Rakyat sebagai pemilik otoritas tertinggi akan memilih secara langsung pemimpinnya, tidak
seperti selama ini hanya menggunakan sistem perwakilan yang kadang-kadang rakyat sering
dimanfaatkan oleh elit politik. Oleh karena itu kami sependapat bahwa Pilkada memang harus
dipertahankan.
Negara kita adalah Negara yang menjunjung tinggi demokrasi sebagai inti kehidupan
dalam bermasyarakat. Tidak ada salahnya jika memang harus pilkada langsung, karena dengan
adanya pemilihan langsung memberikan kesempatan kepada masyarakat untuk bebas memilih
sesuai hati nurani mereka.

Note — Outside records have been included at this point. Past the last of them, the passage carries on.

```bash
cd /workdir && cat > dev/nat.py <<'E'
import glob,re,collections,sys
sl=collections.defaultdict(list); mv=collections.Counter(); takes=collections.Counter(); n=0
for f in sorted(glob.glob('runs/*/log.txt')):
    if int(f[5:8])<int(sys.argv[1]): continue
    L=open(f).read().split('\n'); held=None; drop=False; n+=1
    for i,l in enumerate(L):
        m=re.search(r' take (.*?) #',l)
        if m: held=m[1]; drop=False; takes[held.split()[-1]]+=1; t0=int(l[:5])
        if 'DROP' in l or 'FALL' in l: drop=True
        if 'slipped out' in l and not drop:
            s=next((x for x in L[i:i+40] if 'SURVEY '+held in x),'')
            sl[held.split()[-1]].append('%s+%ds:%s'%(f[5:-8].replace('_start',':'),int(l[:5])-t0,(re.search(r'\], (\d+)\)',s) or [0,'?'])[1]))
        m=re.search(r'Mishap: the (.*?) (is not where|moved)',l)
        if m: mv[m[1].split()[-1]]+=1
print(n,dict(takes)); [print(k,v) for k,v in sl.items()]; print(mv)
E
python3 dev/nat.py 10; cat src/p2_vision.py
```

Jika pemilihan kembali kepada pola lama bahwa kepala daerah dipilih
oleh DPRD atau ditunjuk oleh pemerintah pusat sama artinya demokrasi di Negara kita tidak
diterapkan sepenuhnya, juga keinginan masyarakat dikendalikan oleh DPRD, masyarakat tidak


bebas memilih. Kalau pun pilkada oleh DPRD terjadi maka sama saja artinya bahwa Negara kita
mengalami kemunduran demokrasi. Sebab, kini rakyat sedang menikmati pembelajaran dalam
berdemokrasi.
Ada istilah juga, jika kepala daerah dipilih oleh DPRD maka akan terjadi justru disinyalir
hanya akan memakmurkan “politik dagang sapi antar elit politik”. Artinya Politik Dagang Sapi
lebih popular ketika terjadi kompromi antara elit politik untuk menentukan keputusan yang lebih
menguntungkan partai, kelompok dan golongan tertentu ketimbang memikirkan nasib rakyat.
Kepentingan kelompok, golongan sangat kentara nuansanya.